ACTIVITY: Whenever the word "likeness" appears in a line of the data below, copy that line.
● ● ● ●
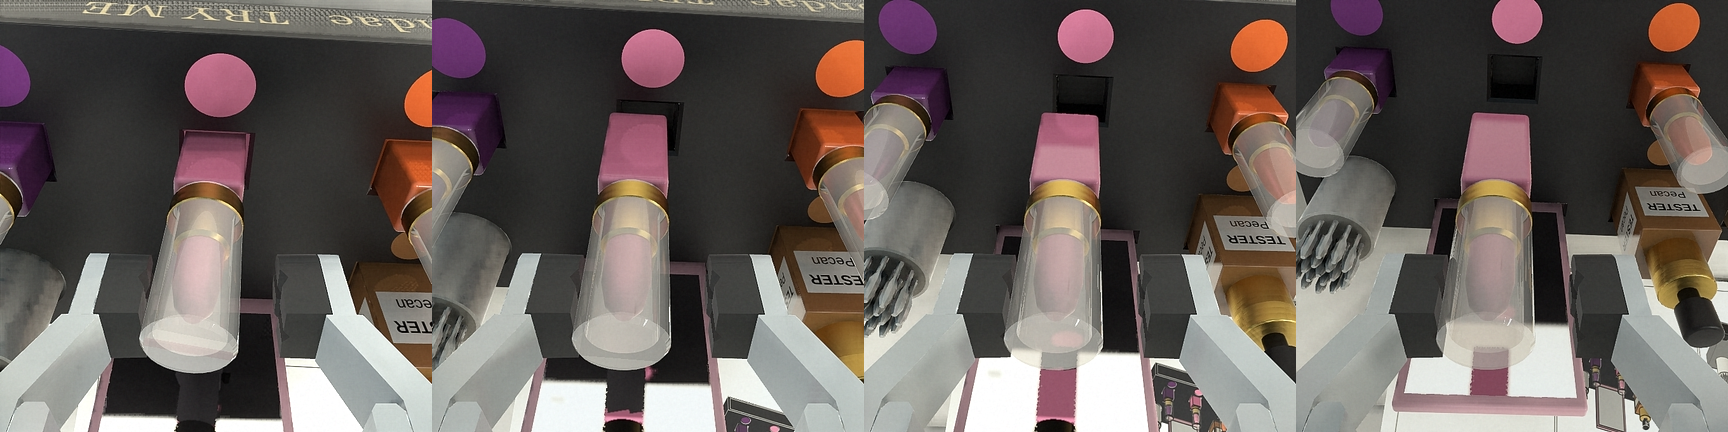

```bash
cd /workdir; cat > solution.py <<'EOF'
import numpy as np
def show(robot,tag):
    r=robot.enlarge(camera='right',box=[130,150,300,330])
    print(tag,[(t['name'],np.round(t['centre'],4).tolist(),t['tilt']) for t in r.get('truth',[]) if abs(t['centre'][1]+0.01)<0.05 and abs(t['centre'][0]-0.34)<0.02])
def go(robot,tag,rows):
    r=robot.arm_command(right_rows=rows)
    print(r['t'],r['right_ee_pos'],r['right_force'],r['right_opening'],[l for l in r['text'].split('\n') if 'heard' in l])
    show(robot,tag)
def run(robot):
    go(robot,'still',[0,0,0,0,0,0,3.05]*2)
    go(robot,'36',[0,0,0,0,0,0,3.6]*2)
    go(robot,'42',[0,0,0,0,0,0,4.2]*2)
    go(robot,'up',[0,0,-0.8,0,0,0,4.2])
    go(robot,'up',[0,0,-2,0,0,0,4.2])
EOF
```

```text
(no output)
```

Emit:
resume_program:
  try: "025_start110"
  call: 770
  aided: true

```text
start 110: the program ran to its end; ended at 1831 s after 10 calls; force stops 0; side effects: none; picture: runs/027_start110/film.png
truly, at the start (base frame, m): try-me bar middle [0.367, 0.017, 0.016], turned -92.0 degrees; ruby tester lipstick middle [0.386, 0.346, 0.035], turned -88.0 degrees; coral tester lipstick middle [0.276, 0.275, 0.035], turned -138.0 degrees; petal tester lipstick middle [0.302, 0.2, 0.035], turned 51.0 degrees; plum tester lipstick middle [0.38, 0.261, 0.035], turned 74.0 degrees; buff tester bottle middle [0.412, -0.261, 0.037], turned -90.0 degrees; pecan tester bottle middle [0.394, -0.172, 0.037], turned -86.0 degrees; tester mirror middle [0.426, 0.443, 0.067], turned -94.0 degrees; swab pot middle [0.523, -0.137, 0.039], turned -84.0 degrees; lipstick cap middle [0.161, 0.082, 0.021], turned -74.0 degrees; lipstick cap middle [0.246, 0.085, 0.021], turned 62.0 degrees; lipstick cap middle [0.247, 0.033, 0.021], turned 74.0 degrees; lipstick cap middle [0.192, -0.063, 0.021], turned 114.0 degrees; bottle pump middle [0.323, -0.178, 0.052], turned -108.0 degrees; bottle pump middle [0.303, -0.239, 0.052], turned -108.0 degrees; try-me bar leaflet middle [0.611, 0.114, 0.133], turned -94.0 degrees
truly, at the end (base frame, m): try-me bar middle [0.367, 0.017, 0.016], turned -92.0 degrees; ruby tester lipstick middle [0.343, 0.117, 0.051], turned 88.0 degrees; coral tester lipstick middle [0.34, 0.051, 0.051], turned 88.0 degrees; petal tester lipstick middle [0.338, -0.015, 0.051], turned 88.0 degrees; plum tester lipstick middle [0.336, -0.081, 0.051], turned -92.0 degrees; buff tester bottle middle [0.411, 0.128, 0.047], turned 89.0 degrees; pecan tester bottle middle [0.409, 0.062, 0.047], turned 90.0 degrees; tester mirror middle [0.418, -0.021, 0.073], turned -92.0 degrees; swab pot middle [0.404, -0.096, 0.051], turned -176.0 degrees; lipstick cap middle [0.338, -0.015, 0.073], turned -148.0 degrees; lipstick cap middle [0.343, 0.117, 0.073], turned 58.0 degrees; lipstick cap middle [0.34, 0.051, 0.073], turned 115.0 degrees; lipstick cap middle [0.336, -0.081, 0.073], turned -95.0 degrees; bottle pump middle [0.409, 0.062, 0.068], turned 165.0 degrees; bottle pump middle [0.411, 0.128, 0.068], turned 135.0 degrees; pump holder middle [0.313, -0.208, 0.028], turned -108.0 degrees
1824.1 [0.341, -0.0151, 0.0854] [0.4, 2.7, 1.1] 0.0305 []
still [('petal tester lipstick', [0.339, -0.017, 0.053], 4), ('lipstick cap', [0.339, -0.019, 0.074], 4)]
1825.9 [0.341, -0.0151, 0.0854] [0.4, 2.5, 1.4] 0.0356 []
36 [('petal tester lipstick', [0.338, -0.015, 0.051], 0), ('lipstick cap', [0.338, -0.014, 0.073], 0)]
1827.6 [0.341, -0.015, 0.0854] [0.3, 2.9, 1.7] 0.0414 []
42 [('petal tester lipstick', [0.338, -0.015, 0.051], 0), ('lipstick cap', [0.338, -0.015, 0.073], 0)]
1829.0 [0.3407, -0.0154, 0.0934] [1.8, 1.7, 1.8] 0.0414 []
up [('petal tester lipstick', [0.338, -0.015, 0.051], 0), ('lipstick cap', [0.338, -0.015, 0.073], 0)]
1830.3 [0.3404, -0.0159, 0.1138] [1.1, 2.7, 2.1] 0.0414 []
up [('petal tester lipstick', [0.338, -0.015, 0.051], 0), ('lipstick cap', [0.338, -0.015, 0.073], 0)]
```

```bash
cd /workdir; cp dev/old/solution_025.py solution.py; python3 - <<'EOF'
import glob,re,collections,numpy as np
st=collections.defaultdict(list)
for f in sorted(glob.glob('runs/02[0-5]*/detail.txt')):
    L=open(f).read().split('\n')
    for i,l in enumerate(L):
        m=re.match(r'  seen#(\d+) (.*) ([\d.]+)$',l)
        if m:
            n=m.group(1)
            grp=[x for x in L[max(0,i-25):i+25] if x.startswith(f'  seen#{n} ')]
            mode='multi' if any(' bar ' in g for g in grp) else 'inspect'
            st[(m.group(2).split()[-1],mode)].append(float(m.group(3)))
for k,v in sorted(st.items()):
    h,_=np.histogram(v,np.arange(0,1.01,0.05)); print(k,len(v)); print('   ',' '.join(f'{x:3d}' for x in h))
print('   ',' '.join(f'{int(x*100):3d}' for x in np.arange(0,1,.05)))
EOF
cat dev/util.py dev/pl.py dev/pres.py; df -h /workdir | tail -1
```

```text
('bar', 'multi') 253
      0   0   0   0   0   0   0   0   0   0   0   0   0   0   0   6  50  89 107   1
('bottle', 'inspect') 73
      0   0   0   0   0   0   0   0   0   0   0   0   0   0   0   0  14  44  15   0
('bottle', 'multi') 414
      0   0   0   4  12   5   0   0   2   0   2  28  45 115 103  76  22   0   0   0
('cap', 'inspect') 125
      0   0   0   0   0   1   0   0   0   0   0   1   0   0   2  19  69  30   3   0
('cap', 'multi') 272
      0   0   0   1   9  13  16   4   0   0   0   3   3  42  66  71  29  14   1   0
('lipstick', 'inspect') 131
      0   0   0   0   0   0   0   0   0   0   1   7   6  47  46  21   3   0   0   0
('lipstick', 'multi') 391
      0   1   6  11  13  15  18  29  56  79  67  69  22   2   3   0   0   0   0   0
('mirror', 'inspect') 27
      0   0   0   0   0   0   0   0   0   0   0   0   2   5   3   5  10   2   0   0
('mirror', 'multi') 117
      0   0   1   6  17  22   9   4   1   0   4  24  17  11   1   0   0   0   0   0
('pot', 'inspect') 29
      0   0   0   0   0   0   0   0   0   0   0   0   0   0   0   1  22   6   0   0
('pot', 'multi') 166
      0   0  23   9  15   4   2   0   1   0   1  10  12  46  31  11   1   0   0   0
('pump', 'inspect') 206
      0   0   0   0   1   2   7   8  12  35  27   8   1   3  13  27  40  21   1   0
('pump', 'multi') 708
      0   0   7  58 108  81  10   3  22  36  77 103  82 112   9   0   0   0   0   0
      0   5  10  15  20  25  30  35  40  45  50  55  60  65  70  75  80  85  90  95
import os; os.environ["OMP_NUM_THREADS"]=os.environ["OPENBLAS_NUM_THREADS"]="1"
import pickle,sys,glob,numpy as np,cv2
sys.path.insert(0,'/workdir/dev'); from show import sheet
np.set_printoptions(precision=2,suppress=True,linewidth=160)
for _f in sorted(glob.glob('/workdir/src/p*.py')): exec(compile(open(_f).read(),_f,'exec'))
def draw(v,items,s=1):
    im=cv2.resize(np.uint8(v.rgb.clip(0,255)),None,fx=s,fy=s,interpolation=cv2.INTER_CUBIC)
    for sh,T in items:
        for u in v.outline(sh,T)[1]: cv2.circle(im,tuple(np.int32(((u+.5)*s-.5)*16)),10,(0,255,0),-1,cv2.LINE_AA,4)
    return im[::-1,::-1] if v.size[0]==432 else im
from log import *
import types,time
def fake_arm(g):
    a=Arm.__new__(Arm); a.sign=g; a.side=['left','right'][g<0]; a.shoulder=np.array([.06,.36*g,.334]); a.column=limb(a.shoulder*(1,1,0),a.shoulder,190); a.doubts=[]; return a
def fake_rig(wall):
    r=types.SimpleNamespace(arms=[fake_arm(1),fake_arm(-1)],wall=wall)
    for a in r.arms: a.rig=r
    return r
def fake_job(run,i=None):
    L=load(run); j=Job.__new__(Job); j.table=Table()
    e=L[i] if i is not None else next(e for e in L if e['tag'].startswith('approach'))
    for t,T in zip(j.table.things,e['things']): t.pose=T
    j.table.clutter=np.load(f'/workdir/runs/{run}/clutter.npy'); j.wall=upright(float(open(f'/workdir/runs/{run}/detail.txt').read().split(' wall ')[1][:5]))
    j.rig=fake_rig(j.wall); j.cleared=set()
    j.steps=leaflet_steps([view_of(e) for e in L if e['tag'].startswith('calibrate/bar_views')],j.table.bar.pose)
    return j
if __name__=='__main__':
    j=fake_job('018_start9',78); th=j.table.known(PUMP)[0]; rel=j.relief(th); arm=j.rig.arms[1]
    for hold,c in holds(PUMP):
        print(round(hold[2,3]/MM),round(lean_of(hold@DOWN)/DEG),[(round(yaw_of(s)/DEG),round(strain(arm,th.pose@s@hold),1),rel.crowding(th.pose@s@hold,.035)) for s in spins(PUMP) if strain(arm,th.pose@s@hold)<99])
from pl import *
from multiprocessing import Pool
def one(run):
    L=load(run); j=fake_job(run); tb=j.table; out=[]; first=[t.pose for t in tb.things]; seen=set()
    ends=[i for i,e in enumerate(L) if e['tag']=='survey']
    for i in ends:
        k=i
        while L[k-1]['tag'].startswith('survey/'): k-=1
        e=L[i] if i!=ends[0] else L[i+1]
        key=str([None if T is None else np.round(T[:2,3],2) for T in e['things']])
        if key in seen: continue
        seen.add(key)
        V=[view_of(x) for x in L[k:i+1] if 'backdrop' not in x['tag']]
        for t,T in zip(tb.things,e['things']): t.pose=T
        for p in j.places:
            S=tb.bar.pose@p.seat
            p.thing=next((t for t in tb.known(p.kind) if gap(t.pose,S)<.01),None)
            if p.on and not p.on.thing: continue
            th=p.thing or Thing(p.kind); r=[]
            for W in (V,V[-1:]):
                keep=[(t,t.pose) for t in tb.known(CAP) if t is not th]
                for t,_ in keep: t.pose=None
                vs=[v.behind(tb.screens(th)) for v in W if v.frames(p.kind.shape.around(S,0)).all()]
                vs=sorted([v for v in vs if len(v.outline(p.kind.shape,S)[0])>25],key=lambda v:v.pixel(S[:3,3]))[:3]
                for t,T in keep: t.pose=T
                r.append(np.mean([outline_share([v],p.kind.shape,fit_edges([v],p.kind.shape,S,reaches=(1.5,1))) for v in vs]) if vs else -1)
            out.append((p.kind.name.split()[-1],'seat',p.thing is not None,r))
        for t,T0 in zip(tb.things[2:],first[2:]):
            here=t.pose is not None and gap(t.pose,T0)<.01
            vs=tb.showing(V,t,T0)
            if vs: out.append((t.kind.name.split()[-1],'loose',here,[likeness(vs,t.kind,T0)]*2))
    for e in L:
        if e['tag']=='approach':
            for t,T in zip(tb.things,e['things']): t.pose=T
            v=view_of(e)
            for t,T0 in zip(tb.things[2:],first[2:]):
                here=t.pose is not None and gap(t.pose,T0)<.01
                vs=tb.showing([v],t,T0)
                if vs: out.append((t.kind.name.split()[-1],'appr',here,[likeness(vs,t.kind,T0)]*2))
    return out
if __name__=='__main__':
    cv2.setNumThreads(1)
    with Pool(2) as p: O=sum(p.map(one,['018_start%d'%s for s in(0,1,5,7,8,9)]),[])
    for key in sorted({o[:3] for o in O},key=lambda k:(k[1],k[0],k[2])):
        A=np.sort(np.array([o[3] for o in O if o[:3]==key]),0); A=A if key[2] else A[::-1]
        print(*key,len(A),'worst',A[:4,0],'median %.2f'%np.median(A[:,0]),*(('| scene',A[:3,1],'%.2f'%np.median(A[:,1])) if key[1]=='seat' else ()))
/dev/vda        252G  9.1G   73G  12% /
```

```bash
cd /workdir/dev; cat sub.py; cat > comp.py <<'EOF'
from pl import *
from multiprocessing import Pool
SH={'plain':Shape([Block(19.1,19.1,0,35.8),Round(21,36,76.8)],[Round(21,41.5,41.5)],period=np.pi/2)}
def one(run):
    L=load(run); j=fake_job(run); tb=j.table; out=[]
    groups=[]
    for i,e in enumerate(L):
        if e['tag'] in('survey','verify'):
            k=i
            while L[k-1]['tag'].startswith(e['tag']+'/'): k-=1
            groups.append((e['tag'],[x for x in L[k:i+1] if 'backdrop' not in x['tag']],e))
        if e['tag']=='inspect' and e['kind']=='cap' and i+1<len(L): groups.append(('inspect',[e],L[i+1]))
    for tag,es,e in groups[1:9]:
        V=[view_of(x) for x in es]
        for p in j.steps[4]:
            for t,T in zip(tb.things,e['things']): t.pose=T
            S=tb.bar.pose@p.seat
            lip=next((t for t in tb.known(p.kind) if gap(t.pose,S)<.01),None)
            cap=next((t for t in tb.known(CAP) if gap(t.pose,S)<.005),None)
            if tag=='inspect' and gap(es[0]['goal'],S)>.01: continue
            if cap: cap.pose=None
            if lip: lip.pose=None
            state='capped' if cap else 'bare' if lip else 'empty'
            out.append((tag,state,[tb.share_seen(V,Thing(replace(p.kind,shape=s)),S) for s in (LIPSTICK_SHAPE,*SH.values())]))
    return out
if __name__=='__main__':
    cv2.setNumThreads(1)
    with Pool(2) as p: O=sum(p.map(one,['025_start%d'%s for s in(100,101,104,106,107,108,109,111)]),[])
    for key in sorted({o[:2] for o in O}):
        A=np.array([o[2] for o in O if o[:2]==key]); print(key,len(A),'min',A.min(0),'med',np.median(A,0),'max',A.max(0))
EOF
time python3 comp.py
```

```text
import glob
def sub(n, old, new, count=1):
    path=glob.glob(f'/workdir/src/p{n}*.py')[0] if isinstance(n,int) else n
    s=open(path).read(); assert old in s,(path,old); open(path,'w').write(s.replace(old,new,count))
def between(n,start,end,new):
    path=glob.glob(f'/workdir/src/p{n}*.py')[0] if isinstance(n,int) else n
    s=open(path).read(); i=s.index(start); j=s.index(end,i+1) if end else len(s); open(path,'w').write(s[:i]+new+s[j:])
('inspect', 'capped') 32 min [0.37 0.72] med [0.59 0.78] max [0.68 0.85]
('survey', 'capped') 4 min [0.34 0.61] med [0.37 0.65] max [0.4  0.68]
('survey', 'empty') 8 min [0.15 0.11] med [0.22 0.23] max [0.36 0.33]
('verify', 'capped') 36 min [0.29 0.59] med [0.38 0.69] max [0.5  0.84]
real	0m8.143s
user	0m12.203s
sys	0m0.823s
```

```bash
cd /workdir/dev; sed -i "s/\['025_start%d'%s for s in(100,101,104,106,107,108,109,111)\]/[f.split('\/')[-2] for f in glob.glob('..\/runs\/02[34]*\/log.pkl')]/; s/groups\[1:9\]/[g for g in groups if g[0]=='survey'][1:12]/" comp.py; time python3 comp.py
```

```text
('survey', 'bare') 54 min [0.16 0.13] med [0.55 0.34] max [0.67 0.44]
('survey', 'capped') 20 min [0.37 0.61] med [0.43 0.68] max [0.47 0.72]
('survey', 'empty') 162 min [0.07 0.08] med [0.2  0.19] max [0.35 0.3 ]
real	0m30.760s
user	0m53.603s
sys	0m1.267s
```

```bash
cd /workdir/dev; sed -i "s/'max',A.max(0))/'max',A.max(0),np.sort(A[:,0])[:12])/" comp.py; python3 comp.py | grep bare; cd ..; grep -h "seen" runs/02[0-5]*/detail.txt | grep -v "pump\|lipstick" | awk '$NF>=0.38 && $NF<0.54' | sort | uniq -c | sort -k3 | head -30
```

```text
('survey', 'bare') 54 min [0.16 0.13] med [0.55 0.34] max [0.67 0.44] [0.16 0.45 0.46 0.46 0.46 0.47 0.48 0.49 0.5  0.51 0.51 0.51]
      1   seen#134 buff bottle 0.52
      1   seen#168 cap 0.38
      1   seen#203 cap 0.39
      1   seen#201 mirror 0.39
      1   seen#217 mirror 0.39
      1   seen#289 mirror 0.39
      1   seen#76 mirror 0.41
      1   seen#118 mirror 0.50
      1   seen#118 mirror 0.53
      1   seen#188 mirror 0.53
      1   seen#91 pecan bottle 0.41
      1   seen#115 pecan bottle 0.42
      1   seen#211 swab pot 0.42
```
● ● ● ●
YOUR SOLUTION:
            if vs: out.append((t.kind.name.split()[-1],'loose',here,[likeness(vs,t.kind,T0)]*2))
                if vs: out.append((t.kind.name.split()[-1],'appr',here,[likeness(vs,t.kind,T0)]*2))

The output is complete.